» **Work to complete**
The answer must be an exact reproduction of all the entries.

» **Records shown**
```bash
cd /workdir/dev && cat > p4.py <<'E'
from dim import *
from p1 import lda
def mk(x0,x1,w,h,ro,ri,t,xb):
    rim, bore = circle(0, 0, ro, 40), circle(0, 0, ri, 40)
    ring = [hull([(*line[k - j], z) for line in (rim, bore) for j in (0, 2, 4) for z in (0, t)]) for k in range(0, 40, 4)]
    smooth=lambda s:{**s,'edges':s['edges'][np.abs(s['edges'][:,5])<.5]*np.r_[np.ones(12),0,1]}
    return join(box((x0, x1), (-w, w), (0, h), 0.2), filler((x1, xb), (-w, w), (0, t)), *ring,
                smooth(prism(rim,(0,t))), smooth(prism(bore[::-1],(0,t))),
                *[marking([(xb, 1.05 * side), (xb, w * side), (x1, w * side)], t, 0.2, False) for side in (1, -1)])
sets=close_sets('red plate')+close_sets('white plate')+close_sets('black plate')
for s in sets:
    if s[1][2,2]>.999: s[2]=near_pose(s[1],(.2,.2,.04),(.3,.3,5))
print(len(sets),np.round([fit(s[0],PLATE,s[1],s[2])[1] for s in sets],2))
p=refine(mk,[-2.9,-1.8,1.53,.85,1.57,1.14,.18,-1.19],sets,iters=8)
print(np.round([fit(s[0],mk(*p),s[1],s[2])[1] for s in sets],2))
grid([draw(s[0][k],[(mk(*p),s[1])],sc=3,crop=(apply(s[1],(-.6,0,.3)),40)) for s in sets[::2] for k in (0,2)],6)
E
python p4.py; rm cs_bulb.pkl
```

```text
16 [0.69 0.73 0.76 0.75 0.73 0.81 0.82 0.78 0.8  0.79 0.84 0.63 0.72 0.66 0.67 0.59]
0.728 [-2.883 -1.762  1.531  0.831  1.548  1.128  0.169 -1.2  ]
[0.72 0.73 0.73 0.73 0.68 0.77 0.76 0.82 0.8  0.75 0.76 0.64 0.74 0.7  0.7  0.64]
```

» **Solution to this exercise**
```bash
cd /workdir/dev && cat > p4.py <<'E'
from dim import *
from p1 import lda
def mk(x0,x1,w,h,ro,ri,t,xb):
    rim, bore = circle(0, 0, ro, 40), circle(0, 0, ri, 40)
    ring = [hull([(*line[k - j], z) for line in (rim, bore) for j in (0, 2, 4) for z in (0, t)]) for k in range(0, 40, 4)]
    smooth=lambda s:{**s,'edges':s['edges'][np.abs(s['edges'][:,5])<.5]*np.r_[np.ones(12),0,1]}
    return join(box((x0, x1), (-w, w), (0, h), 0.2), filler((x1, xb), (-w, w), (0, t)), *ring,
                smooth(prism(rim,(0,t))), smooth(prism(bore[::-1],(0,t))),
                *[marking([(xb, 1.05 * side), (xb, w * side), (x1, w * side)], t, 0.2, False) for side in (1, -1)])
sets=close_sets('red plate')+close_sets('white plate')+close_sets('black plate')
for s in sets:
    if s[1][2,2]>.999: s[2]=near_pose(s[1],(.2,.2,.04),(.3,.3,5))
print(len(sets),np.round([fit(s[0],PLATE,s[1],s[2])[1] for s in sets],2))
p=refine(mk,[-2.9,-1.8,1.53,.85,1.57,1.14,.18,-1.19],sets,iters=8)
print(np.round([fit(s[0],mk(*p),s[1],s[2])[1] for s in sets],2))
grid([draw(s[0][k],[(mk(*p),s[1])],sc=3,crop=(apply(s[1],(-.6,0,.3)),40)) for s in sets[::2] for k in (0,2)],6)
E
python p4.py; rm cs_bulb.pkl
```

```text
16 [0.69 0.73 0.76 0.75 0.73 0.81 0.82 0.78 0.8  0.79 0.84 0.63 0.72 0.66 0.67 0.59]
0.728 [-2.883 -1.762  1.531  0.831  1.548  1.128  0.169 -1.2  ]
[0.72 0.73 0.73 0.73 0.68 0.77 0.76 0.82 0.8  0.75 0.76 0.64 0.74 0.7  0.7  0.64]
```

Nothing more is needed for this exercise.